Beim Indiefilm-Festival Sundance staubte Regisseurin Maryam Keshavarz damit den begehrten Publikumspreis ab. Das schaffte die in den USA Aufgewachsene zuvor bereits mit ihrem Debütfilm „Circumstance“ (2011), einem lesbischen Teenie-Drama, das ihr ein Einreiseverbot in den Iran bescherte. „The Persian Version“ basiert nun auf ihrer eigenen Familiengeschichte. Hauptfigur Leila, die einzige Tochter neben acht Brüdern, ist angehende Filmemacherin – was für ihre Mutter ebenfalls eine Provokation ist. Rückblenden erzählen vom harten Aufstieg der Familie, der von der Mutter gestemmt wird: Als der Vater wegen eines Herzleidens beruflich ausfällt, macht sie sich auf, ohne Qualifikationen oder überhaupt ein Schulzeugnis, als geschäftstüchtige Immobilienmaklerin die Karriereleiter zu erklimmen.
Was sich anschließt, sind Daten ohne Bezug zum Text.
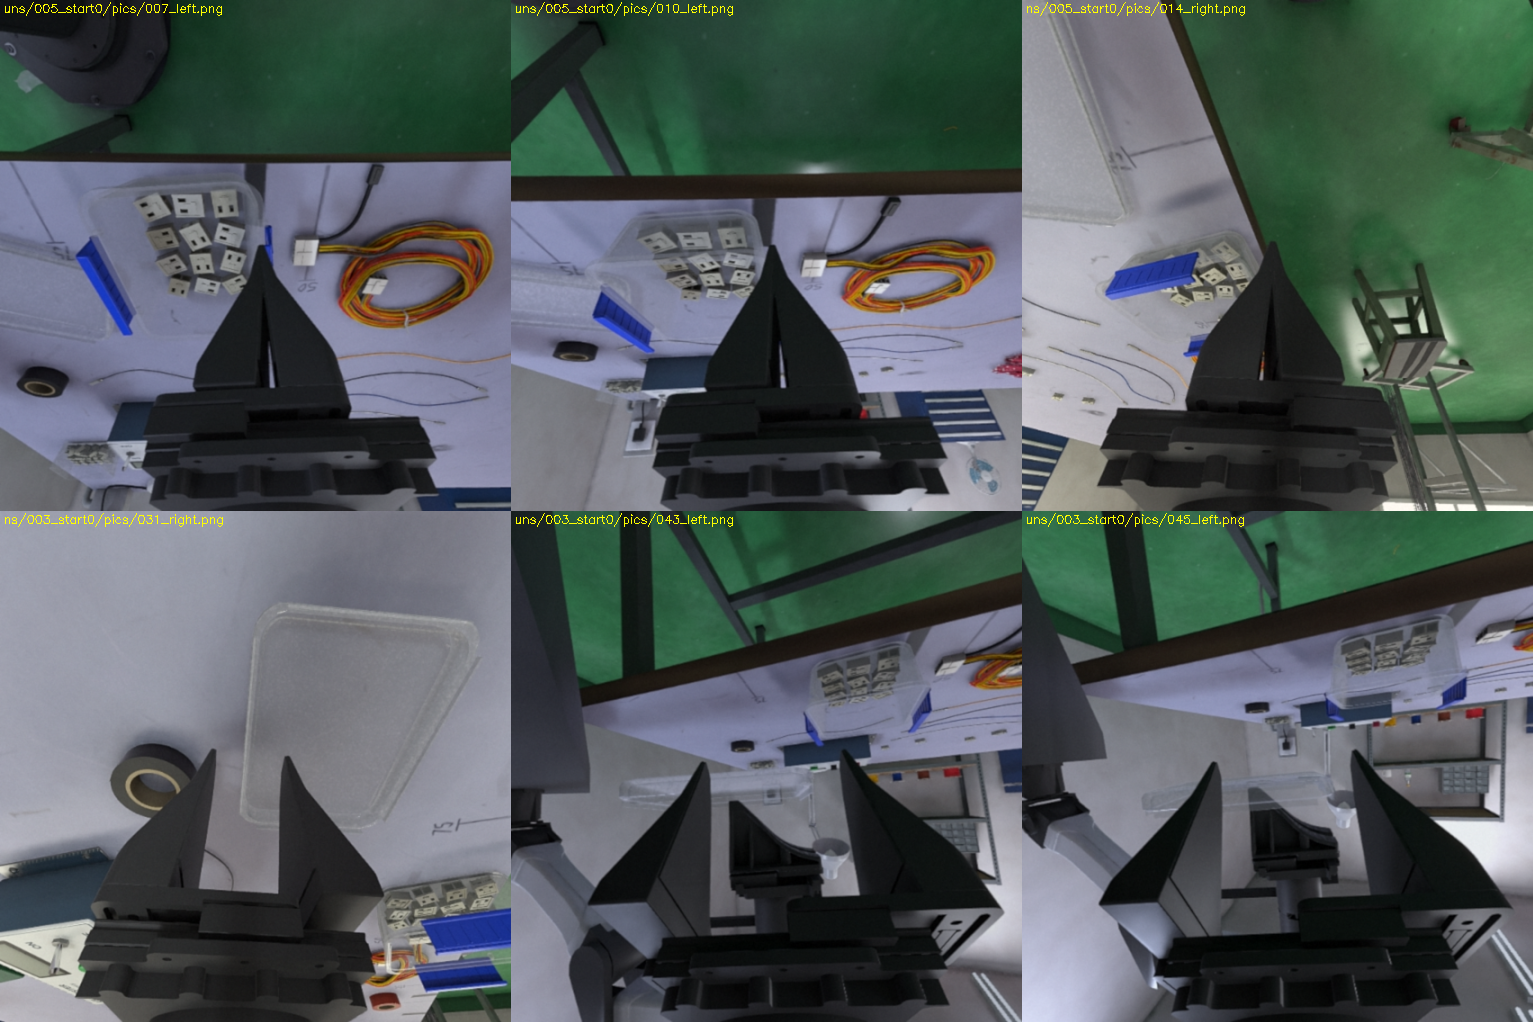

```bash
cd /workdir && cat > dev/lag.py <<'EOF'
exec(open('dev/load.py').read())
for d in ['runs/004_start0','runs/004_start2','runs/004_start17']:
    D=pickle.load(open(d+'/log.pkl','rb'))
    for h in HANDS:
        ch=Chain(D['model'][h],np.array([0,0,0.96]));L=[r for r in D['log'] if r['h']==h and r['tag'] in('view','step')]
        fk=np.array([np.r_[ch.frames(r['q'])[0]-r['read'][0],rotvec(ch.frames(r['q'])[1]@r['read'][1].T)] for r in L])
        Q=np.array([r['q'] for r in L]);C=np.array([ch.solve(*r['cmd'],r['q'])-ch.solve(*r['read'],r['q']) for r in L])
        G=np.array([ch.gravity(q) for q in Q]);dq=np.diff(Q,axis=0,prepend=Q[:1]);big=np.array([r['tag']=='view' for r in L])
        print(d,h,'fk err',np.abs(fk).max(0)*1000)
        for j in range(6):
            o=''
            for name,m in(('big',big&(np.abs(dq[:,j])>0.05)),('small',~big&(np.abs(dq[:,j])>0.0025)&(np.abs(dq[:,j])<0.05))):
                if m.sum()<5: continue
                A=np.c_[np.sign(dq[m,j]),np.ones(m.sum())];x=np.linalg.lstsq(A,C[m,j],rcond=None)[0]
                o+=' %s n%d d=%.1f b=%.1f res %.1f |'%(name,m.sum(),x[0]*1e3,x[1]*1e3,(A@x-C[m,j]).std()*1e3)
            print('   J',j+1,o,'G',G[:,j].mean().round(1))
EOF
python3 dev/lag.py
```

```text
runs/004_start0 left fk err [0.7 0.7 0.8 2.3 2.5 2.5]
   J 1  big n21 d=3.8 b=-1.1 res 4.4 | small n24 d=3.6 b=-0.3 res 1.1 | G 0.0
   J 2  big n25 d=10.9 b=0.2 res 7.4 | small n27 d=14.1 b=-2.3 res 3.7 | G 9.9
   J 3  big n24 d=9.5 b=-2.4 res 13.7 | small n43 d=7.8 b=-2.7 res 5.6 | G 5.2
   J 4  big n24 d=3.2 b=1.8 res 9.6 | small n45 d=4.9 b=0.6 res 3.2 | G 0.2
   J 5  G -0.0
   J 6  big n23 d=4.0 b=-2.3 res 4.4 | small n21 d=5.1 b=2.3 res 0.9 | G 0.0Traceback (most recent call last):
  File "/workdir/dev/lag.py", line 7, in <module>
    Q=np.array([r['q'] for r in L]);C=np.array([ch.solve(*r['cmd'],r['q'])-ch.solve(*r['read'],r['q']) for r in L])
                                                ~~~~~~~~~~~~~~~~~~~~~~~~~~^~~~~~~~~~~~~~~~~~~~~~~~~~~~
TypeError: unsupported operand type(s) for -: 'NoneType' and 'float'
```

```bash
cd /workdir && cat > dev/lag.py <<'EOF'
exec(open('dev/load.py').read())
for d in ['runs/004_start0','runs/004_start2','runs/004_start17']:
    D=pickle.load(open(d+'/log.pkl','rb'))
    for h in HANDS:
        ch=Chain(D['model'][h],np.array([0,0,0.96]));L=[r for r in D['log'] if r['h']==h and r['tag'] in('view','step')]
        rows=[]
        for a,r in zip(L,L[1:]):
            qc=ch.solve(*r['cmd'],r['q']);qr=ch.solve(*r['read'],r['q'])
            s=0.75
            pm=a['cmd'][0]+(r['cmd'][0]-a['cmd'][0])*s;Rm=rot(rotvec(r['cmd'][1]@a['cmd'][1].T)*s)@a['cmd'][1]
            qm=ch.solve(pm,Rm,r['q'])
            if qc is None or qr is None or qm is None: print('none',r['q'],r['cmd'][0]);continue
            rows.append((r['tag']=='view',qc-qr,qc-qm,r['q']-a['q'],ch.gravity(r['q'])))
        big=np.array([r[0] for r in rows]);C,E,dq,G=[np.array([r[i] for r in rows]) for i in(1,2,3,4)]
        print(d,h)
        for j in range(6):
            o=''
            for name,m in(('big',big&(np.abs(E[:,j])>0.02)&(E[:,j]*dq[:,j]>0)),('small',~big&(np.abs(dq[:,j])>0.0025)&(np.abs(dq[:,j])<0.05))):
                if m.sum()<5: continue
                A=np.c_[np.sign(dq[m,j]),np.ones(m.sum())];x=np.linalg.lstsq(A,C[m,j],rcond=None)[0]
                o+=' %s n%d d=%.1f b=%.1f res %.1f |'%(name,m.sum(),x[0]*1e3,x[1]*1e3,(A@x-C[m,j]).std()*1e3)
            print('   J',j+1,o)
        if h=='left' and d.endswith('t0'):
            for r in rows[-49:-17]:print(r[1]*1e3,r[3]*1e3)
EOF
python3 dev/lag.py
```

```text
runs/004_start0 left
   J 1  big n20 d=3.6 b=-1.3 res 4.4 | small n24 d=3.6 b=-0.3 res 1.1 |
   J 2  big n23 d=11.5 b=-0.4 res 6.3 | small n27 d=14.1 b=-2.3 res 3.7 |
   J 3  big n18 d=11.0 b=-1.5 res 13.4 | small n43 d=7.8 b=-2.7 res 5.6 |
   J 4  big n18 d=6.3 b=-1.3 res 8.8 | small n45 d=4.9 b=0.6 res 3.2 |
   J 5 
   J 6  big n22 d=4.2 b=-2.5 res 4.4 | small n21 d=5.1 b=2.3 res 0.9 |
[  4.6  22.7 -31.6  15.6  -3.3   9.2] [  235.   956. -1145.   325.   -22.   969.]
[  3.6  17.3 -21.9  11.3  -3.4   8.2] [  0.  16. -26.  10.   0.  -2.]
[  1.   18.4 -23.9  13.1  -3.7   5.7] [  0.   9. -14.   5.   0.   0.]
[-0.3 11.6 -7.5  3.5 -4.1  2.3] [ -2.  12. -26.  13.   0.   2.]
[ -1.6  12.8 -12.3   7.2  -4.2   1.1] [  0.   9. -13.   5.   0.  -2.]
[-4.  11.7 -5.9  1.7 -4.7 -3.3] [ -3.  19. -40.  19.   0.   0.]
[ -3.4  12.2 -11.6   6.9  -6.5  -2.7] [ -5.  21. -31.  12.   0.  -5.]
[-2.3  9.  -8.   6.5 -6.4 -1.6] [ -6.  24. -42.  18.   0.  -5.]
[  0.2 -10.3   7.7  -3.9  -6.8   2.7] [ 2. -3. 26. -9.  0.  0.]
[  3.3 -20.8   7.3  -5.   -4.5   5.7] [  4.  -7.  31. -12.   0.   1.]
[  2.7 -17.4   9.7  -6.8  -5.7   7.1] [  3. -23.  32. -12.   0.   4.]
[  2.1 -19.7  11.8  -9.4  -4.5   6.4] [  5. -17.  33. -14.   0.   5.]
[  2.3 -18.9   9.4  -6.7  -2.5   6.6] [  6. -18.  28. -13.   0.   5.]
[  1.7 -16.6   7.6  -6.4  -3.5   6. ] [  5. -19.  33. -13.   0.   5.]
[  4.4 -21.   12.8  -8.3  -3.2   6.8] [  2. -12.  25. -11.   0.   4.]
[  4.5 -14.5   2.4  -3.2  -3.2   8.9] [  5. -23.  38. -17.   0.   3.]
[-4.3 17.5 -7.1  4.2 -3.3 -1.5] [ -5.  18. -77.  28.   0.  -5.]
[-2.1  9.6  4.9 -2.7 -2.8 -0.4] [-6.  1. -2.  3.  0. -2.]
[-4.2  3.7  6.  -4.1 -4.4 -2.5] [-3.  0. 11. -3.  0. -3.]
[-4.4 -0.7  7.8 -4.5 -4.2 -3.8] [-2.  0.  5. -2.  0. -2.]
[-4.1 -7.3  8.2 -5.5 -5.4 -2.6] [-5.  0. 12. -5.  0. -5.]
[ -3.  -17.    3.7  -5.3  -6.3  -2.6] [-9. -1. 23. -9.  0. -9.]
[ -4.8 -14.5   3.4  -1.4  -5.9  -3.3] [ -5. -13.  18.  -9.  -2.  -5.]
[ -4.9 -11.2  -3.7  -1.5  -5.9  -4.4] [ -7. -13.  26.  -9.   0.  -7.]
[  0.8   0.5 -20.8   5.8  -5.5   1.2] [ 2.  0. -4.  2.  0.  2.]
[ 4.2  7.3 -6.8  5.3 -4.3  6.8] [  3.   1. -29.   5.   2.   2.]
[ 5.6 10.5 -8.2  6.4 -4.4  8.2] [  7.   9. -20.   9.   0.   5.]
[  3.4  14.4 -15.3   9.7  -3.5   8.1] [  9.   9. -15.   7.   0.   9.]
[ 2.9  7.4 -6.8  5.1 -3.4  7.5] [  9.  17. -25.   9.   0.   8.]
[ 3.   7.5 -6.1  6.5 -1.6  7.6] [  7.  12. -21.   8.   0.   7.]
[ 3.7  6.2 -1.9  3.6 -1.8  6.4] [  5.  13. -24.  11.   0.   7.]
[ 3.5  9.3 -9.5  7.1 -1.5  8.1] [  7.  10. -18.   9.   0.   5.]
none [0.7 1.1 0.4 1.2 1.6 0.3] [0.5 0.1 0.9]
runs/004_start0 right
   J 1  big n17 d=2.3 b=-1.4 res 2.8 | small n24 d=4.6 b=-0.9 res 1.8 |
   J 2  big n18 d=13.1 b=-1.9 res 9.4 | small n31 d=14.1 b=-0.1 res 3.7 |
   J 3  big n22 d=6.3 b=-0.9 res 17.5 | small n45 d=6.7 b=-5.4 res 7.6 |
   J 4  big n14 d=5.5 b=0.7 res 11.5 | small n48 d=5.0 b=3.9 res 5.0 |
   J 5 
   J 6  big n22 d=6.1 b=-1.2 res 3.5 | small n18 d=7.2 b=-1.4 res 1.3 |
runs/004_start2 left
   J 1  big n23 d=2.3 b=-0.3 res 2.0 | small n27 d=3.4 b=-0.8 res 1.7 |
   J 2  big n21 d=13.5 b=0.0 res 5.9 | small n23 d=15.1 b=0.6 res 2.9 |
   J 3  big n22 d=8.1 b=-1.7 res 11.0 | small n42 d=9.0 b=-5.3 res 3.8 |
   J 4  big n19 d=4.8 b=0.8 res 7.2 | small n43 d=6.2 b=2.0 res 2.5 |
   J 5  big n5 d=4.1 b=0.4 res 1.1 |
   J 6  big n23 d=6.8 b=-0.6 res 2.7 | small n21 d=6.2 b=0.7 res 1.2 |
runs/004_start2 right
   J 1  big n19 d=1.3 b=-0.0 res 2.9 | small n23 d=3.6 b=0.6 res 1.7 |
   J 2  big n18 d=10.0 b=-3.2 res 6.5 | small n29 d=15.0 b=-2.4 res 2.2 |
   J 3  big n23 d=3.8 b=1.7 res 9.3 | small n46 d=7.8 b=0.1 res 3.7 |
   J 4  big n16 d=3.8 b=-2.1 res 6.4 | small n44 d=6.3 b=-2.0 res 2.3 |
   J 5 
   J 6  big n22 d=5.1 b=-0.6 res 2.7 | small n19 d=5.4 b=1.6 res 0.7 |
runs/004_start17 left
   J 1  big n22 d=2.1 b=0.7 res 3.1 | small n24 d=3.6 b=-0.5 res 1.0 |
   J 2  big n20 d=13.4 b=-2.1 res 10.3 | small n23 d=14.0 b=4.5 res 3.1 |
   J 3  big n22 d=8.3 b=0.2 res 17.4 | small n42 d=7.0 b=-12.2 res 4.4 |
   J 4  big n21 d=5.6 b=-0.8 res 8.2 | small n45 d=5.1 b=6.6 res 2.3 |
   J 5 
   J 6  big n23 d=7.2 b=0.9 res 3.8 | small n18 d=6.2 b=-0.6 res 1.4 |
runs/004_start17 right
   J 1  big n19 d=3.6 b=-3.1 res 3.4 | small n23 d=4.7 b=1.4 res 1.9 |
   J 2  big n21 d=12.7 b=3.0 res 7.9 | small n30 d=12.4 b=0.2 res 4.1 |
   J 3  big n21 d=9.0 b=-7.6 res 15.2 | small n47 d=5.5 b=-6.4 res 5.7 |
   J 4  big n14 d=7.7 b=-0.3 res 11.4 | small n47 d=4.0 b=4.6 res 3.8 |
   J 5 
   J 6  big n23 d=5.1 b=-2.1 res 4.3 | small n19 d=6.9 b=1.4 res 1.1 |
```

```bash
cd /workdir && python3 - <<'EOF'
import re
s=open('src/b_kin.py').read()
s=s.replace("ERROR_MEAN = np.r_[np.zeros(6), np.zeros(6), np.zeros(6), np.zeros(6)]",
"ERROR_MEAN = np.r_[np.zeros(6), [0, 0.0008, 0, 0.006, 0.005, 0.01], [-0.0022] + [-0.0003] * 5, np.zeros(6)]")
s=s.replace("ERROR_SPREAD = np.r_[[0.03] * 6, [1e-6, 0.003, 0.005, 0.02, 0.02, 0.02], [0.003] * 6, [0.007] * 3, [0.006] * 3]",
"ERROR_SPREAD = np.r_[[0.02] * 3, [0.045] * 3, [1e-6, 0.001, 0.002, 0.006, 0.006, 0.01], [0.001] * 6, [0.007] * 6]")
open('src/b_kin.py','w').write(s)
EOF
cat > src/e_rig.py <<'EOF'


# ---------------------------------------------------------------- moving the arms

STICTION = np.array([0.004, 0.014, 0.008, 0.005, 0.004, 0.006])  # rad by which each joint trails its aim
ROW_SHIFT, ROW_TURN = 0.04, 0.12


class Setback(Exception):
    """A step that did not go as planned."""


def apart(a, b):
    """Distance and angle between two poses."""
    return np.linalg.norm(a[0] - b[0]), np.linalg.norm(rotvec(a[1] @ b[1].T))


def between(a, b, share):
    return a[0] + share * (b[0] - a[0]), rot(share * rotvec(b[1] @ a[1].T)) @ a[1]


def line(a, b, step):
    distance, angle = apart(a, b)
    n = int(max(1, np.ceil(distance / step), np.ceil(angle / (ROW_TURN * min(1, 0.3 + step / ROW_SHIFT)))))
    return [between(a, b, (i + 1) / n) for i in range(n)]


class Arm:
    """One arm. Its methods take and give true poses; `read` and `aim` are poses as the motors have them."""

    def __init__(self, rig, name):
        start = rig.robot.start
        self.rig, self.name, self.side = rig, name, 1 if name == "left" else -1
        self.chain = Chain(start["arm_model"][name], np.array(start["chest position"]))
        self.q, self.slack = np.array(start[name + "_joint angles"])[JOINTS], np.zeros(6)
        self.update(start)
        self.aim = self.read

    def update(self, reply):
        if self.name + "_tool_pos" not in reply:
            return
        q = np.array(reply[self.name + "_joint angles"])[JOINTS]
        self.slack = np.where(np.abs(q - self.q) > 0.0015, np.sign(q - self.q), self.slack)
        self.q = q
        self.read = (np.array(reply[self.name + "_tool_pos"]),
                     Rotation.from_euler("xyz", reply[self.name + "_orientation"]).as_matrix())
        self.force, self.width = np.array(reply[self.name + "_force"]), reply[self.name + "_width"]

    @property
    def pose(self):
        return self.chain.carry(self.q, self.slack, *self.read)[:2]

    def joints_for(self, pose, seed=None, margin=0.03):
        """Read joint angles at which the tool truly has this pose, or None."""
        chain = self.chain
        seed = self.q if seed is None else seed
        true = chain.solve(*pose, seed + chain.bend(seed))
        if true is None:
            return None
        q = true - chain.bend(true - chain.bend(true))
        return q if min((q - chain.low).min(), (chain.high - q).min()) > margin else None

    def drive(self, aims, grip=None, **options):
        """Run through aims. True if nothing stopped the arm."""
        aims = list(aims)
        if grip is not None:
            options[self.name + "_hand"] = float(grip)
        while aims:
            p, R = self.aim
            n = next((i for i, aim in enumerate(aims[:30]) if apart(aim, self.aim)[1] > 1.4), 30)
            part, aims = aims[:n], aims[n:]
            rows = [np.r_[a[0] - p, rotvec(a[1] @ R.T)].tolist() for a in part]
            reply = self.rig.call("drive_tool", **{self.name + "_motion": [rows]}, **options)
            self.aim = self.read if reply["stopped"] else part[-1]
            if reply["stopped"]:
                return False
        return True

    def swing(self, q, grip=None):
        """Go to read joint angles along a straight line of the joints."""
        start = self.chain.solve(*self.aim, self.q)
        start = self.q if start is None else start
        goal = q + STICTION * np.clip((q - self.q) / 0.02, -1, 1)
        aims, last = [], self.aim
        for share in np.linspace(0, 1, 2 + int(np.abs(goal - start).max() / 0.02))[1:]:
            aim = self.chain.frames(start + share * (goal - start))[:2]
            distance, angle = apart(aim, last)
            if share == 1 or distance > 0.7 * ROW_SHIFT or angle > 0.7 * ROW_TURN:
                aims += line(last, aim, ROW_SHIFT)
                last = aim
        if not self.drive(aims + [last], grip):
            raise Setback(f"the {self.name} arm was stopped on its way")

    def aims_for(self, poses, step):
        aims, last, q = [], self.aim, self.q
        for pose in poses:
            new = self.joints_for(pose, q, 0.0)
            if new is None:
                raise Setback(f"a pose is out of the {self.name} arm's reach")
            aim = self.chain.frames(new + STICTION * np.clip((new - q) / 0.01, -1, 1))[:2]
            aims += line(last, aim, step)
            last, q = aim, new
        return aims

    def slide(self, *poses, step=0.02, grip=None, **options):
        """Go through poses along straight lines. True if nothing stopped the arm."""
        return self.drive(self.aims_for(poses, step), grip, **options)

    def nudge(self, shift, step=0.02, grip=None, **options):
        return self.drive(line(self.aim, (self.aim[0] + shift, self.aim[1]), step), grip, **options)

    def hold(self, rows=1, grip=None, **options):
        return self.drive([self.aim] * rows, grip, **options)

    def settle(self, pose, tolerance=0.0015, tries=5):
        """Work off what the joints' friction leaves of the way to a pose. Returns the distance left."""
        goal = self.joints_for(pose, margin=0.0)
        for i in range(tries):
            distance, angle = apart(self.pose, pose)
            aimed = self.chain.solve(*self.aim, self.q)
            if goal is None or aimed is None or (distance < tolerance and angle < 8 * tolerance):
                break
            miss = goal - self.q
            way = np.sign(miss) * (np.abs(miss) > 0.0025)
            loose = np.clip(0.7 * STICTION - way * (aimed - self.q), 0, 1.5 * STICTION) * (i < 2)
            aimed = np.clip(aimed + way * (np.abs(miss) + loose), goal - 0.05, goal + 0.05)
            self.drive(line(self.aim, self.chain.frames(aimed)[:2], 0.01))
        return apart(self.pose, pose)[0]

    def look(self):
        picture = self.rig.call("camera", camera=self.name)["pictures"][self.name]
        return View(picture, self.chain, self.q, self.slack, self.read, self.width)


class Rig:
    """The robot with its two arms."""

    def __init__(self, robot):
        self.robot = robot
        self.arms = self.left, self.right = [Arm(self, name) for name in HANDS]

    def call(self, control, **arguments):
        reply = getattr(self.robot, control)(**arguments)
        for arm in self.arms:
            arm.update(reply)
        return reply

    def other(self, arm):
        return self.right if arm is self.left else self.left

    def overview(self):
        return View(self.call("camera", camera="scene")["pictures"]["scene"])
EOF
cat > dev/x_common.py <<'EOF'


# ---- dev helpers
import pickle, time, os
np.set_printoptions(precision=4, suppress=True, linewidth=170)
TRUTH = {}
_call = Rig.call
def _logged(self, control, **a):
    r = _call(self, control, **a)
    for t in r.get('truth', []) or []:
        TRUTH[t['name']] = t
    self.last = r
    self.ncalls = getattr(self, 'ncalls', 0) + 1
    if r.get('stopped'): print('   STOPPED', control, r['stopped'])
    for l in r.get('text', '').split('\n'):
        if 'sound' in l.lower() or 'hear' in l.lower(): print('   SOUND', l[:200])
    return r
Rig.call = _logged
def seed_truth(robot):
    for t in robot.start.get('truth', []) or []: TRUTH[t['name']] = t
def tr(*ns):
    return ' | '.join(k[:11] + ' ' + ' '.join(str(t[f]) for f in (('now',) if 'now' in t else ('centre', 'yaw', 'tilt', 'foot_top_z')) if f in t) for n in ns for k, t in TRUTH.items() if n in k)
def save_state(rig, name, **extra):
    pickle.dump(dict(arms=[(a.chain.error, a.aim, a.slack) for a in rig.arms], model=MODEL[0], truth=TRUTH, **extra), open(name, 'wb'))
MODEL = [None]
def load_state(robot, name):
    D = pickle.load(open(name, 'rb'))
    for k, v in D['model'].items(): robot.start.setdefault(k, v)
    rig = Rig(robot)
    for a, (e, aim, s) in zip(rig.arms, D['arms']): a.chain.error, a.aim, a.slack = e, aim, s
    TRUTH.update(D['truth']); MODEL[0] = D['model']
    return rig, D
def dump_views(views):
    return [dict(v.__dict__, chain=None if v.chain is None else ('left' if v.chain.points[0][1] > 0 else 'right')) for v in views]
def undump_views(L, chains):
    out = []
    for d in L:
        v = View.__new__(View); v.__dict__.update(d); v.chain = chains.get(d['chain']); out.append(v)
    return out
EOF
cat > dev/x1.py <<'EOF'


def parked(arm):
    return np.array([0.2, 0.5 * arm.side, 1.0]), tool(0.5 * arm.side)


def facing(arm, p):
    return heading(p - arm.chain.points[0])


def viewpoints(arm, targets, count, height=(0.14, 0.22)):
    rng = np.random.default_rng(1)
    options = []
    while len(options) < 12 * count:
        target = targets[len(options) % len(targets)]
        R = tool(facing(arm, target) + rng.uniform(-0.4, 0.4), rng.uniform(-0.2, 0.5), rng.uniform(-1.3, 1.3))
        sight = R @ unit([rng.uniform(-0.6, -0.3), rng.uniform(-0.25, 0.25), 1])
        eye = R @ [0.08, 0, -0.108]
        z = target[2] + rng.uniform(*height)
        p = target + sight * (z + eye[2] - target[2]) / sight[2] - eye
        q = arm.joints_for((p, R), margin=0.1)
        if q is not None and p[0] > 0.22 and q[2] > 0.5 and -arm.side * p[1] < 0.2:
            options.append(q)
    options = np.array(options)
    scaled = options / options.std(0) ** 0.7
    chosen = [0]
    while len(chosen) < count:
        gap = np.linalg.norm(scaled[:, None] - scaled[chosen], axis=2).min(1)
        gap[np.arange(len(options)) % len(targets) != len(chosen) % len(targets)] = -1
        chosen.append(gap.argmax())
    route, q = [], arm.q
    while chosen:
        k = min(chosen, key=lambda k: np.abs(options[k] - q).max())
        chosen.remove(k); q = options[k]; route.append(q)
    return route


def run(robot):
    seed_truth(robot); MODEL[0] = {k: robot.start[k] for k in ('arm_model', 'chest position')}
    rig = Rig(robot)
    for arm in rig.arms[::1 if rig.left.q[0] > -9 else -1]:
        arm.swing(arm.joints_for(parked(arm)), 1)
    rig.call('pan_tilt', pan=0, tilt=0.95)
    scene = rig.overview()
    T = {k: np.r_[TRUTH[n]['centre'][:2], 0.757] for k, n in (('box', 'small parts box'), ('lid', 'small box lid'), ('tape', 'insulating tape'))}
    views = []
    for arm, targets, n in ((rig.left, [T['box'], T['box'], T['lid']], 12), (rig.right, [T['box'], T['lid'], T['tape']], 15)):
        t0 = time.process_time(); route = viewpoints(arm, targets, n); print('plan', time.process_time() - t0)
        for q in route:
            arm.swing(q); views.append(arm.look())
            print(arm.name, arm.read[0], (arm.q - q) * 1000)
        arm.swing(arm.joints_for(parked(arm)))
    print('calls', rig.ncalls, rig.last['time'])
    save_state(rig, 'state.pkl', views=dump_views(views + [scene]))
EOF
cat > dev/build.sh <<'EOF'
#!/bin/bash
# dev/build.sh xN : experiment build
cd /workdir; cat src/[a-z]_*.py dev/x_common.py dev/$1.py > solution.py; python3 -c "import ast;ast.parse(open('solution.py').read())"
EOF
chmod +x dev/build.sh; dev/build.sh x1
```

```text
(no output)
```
Als Teenie-Braut im Bergdorf

Diese Disziplin erwartet Shireen auch von ihrer Tochter, die ein gutes persisch-amerikanisches Mädchen sein soll. Leila, eine verpeilte, sarkastische Frau mit großem Freiheitsdrang, hat indessen das Gefühl, weder als Perserin noch als Amerikanerin gut genug zu sein: „You smelly terrorist“, schimpfte man sie hier, „you smelly imperialist“ dort. Als sie erfährt, dass auch die Geschichte ihrer Mutter komplexer ist, als sie gedacht hat, taucht „The Persian Version“ in die Vergangenheit von Shireen ein und macht zwischendurch diese zur Hauptfigur der Erzählung. Plötzlich sind wir in einem iranischen Bergdorf, das nur auf dem Rücken von Eseln erreichbar ist und wo sie als 13-jährige Braut hingeschickt wurde. Und wo sie die vierte Wand ebenso kess bricht, um die Hoheit über ihre Erzählung zu erlangen, wie es Leila macht. Es ist, stellt sich heraus, nicht die einzige Sache, in der Mutter und Tochter einander ähnlicher sind, als sie anfangs zugeben.

Getanzt wird immer: Layla Mohammadi als Tochter Leila, Niousha Noor als Mutter Shireen.
Getanzt wird immer: Layla Mohammadi als Tochter Leila, Niousha Noor als Mutter Shireen.Sony Pictures

Seine ausufernden, oft lose hängen bleibenden Handlungsstränge verzeiht man dem Film, der einem dafür wunderbare Familienszenen schenkt. In denen am Esstisch 14 Leute gleichzeitig reden (was einen erstaunlich flüssigen Dialog ergibt). Oder die persische Großfamilie im sonnengeküssten Innenhof zur ins Land geschmuggelten Kassette von Cyndi Lauper tanzt: Es gibt sie ja doch, die amerikanisch-iranische Harmonie.